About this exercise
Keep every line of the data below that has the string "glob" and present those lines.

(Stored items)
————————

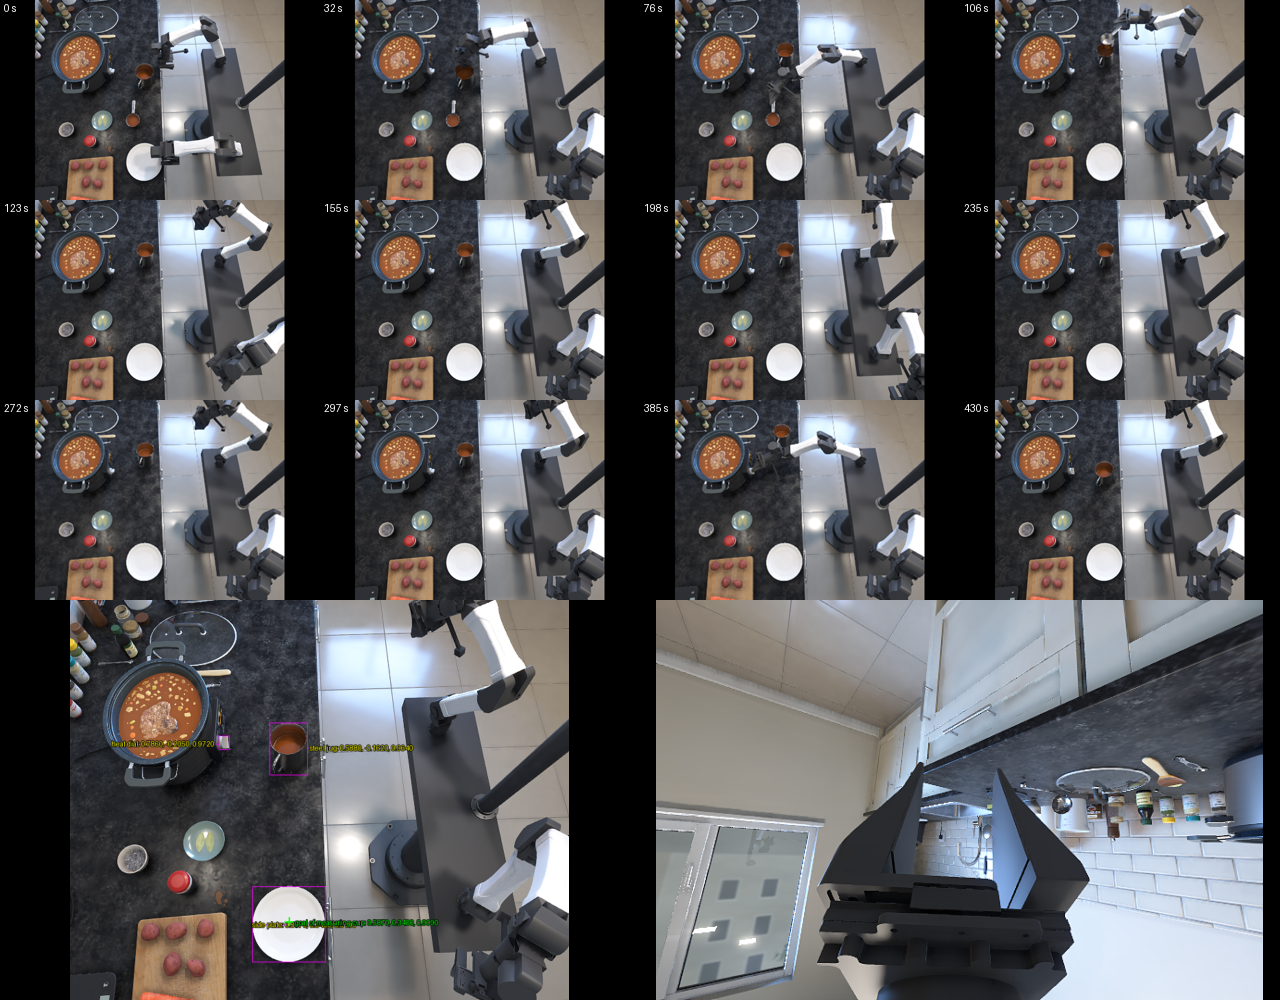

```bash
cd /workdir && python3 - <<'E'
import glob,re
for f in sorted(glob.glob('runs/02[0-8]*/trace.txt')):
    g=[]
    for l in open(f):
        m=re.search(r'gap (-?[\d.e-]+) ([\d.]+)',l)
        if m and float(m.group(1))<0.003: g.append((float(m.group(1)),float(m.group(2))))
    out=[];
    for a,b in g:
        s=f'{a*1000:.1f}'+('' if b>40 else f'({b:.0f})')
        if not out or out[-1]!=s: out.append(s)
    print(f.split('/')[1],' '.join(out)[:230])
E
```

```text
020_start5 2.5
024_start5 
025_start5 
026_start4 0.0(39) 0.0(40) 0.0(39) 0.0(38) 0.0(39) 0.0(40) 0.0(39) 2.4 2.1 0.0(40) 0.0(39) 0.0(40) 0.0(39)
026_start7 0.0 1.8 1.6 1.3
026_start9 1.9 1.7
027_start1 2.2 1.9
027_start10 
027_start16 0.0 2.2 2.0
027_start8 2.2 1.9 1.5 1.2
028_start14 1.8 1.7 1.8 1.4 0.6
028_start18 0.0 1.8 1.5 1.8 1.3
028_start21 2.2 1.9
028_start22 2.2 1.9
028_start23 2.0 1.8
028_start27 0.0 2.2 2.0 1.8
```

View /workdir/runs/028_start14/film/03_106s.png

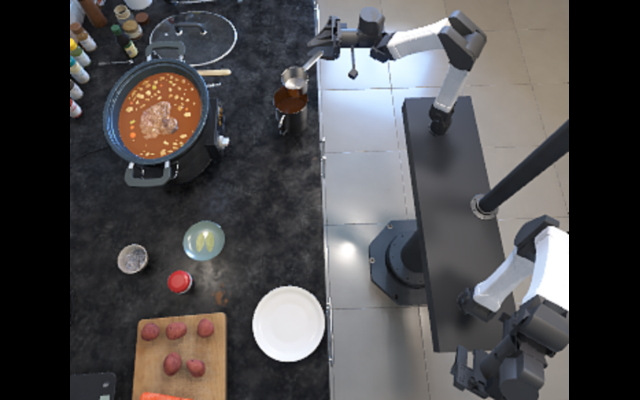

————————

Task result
import glob,re
for f in sorted(glob.glob('runs/02[0-8]*/trace.txt')):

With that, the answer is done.